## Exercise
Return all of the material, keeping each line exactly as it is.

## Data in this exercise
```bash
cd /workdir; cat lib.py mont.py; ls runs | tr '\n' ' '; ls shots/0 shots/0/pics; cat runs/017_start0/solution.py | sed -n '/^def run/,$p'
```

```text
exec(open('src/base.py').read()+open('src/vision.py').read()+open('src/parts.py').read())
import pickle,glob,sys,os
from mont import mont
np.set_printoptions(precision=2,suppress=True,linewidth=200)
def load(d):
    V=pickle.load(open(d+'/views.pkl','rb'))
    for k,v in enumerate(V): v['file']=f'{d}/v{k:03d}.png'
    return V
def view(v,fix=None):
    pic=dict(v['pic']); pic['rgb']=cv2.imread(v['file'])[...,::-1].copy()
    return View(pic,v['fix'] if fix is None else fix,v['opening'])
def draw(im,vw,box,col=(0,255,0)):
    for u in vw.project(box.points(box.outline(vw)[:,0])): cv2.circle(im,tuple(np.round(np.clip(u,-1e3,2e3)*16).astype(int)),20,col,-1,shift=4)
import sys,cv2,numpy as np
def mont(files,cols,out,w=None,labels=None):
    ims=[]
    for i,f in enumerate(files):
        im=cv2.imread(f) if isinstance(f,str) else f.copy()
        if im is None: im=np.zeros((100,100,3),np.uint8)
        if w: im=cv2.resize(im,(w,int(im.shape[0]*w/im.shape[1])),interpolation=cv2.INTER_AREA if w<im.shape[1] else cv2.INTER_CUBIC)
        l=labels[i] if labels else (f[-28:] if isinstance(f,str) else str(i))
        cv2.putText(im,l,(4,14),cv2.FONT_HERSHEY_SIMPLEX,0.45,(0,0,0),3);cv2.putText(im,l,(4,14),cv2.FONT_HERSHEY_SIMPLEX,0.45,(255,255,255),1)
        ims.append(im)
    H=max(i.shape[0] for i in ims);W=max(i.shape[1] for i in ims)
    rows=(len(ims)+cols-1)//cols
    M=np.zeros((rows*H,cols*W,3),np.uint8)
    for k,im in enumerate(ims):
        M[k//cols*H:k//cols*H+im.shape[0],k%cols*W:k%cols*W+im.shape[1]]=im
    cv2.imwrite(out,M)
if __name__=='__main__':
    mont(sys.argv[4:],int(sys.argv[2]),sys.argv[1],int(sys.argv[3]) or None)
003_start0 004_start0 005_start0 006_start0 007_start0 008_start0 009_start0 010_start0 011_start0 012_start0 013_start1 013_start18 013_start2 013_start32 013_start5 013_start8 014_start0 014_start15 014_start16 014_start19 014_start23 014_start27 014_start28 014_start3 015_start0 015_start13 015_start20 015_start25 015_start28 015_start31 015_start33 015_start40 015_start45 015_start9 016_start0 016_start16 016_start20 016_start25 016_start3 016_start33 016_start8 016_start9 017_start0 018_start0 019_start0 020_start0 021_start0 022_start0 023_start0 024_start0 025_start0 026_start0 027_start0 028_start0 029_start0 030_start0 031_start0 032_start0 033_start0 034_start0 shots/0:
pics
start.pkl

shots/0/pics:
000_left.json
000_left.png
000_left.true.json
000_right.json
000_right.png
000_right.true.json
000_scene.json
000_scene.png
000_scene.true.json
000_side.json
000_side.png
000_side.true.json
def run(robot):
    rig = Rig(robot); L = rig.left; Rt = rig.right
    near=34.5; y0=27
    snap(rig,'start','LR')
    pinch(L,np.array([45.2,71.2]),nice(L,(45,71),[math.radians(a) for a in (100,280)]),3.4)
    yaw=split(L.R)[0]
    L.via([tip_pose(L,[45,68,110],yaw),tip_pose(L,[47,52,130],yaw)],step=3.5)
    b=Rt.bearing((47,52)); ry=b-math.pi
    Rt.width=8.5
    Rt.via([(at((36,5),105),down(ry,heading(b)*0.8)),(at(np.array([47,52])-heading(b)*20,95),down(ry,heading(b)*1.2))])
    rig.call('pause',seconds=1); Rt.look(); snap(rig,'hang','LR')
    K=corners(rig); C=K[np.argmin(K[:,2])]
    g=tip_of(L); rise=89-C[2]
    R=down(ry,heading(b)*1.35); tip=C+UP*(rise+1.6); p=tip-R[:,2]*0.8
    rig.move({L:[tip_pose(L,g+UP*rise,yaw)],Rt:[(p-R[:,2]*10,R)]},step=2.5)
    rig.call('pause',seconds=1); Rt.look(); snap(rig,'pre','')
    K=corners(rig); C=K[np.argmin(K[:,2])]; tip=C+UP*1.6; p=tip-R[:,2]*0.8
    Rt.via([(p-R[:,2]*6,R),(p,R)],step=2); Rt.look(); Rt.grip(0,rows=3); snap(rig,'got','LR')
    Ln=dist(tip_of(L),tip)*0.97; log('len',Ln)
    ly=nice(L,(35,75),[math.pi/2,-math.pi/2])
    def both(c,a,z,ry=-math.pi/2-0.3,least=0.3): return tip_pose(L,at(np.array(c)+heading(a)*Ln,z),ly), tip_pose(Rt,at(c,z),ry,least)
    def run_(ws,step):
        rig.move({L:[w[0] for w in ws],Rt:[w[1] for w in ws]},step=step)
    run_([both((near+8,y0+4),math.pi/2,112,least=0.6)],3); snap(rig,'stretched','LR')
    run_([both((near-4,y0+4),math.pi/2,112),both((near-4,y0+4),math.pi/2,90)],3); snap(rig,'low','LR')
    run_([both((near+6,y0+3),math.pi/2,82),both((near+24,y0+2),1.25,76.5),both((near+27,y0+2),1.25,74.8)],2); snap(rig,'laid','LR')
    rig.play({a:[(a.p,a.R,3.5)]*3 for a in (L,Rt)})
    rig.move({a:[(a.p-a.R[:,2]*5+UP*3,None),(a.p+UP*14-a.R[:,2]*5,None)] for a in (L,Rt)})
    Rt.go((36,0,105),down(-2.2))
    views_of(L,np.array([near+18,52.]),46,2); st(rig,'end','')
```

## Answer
```bash
cd /workdir; cat lib.py mont.py; ls runs | tr '\n' ' '; ls shots/0 shots/0/pics; cat runs/017_start0/solution.py | sed -n '/^def run/,$p'
```

```text
exec(open('src/base.py').read()+open('src/vision.py').read()+open('src/parts.py').read())
import pickle,glob,sys,os
from mont import mont
np.set_printoptions(precision=2,suppress=True,linewidth=200)
def load(d):
    V=pickle.load(open(d+'/views.pkl','rb'))
    for k,v in enumerate(V): v['file']=f'{d}/v{k:03d}.png'
    return V
def view(v,fix=None):
    pic=dict(v['pic']); pic['rgb']=cv2.imread(v['file'])[...,::-1].copy()
    return View(pic,v['fix'] if fix is None else fix,v['opening'])
def draw(im,vw,box,col=(0,255,0)):
    for u in vw.project(box.points(box.outline(vw)[:,0])): cv2.circle(im,tuple(np.round(np.clip(u,-1e3,2e3)*16).astype(int)),20,col,-1,shift=4)
import sys,cv2,numpy as np
def mont(files,cols,out,w=None,labels=None):
    ims=[]
    for i,f in enumerate(files):
        im=cv2.imread(f) if isinstance(f,str) else f.copy()
        if im is None: im=np.zeros((100,100,3),np.uint8)
        if w: im=cv2.resize(im,(w,int(im.shape[0]*w/im.shape[1])),interpolation=cv2.INTER_AREA if w<im.shape[1] else cv2.INTER_CUBIC)
        l=labels[i] if labels else (f[-28:] if isinstance(f,str) else str(i))
        cv2.putText(im,l,(4,14),cv2.FONT_HERSHEY_SIMPLEX,0.45,(0,0,0),3);cv2.putText(im,l,(4,14),cv2.FONT_HERSHEY_SIMPLEX,0.45,(255,255,255),1)
        ims.append(im)
    H=max(i.shape[0] for i in ims);W=max(i.shape[1] for i in ims)
    rows=(len(ims)+cols-1)//cols
    M=np.zeros((rows*H,cols*W,3),np.uint8)
    for k,im in enumerate(ims):
        M[k//cols*H:k//cols*H+im.shape[0],k%cols*W:k%cols*W+im.shape[1]]=im
    cv2.imwrite(out,M)
if __name__=='__main__':
    mont(sys.argv[4:],int(sys.argv[2]),sys.argv[1],int(sys.argv[3]) or None)
003_start0 004_start0 005_start0 006_start0 007_start0 008_start0 009_start0 010_start0 011_start0 012_start0 013_start1 013_start18 013_start2 013_start32 013_start5 013_start8 014_start0 014_start15 014_start16 014_start19 014_start23 014_start27 014_start28 014_start3 015_start0 015_start13 015_start20 015_start25 015_start28 015_start31 015_start33 015_start40 015_start45 015_start9 016_start0 016_start16 016_start20 016_start25 016_start3 016_start33 016_start8 016_start9 017_start0 018_start0 019_start0 020_start0 021_start0 022_start0 023_start0 024_start0 025_start0 026_start0 027_start0 028_start0 029_start0 030_start0 031_start0 032_start0 033_start0 034_start0 shots/0:
pics
start.pkl

shots/0/pics:
000_left.json
000_left.png
000_left.true.json
000_right.json
000_right.png
000_right.true.json
000_scene.json
000_scene.png
000_scene.true.json
000_side.json
000_side.png
000_side.true.json
def run(robot):
    rig = Rig(robot); L = rig.left; Rt = rig.right
    near=34.5; y0=27
    snap(rig,'start','LR')
    pinch(L,np.array([45.2,71.2]),nice(L,(45,71),[math.radians(a) for a in (100,280)]),3.4)
    yaw=split(L.R)[0]
    L.via([tip_pose(L,[45,68,110],yaw),tip_pose(L,[47,52,130],yaw)],step=3.5)
    b=Rt.bearing((47,52)); ry=b-math.pi
    Rt.width=8.5
    Rt.via([(at((36,5),105),down(ry,heading(b)*0.8)),(at(np.array([47,52])-heading(b)*20,95),down(ry,heading(b)*1.2))])
    rig.call('pause',seconds=1); Rt.look(); snap(rig,'hang','LR')
    K=corners(rig); C=K[np.argmin(K[:,2])]
    g=tip_of(L); rise=89-C[2]
    R=down(ry,heading(b)*1.35); tip=C+UP*(rise+1.6); p=tip-R[:,2]*0.8
    rig.move({L:[tip_pose(L,g+UP*rise,yaw)],Rt:[(p-R[:,2]*10,R)]},step=2.5)
    rig.call('pause',seconds=1); Rt.look(); snap(rig,'pre','')
    K=corners(rig); C=K[np.argmin(K[:,2])]; tip=C+UP*1.6; p=tip-R[:,2]*0.8
    Rt.via([(p-R[:,2]*6,R),(p,R)],step=2); Rt.look(); Rt.grip(0,rows=3); snap(rig,'got','LR')
    Ln=dist(tip_of(L),tip)*0.97; log('len',Ln)
    ly=nice(L,(35,75),[math.pi/2,-math.pi/2])
    def both(c,a,z,ry=-math.pi/2-0.3,least=0.3): return tip_pose(L,at(np.array(c)+heading(a)*Ln,z),ly), tip_pose(Rt,at(c,z),ry,least)
    def run_(ws,step):
        rig.move({L:[w[0] for w in ws],Rt:[w[1] for w in ws]},step=step)
    run_([both((near+8,y0+4),math.pi/2,112,least=0.6)],3); snap(rig,'stretched','LR')
    run_([both((near-4,y0+4),math.pi/2,112),both((near-4,y0+4),math.pi/2,90)],3); snap(rig,'low','LR')
    run_([both((near+6,y0+3),math.pi/2,82),both((near+24,y0+2),1.25,76.5),both((near+27,y0+2),1.25,74.8)],2); snap(rig,'laid','LR')
    rig.play({a:[(a.p,a.R,3.5)]*3 for a in (L,Rt)})
    rig.move({a:[(a.p-a.R[:,2]*5+UP*3,None),(a.p+UP*14-a.R[:,2]*5,None)] for a in (L,Rt)})
    Rt.go((36,0,105),down(-2.2))
    views_of(L,np.array([near+18,52.]),46,2); st(rig,'end','')
```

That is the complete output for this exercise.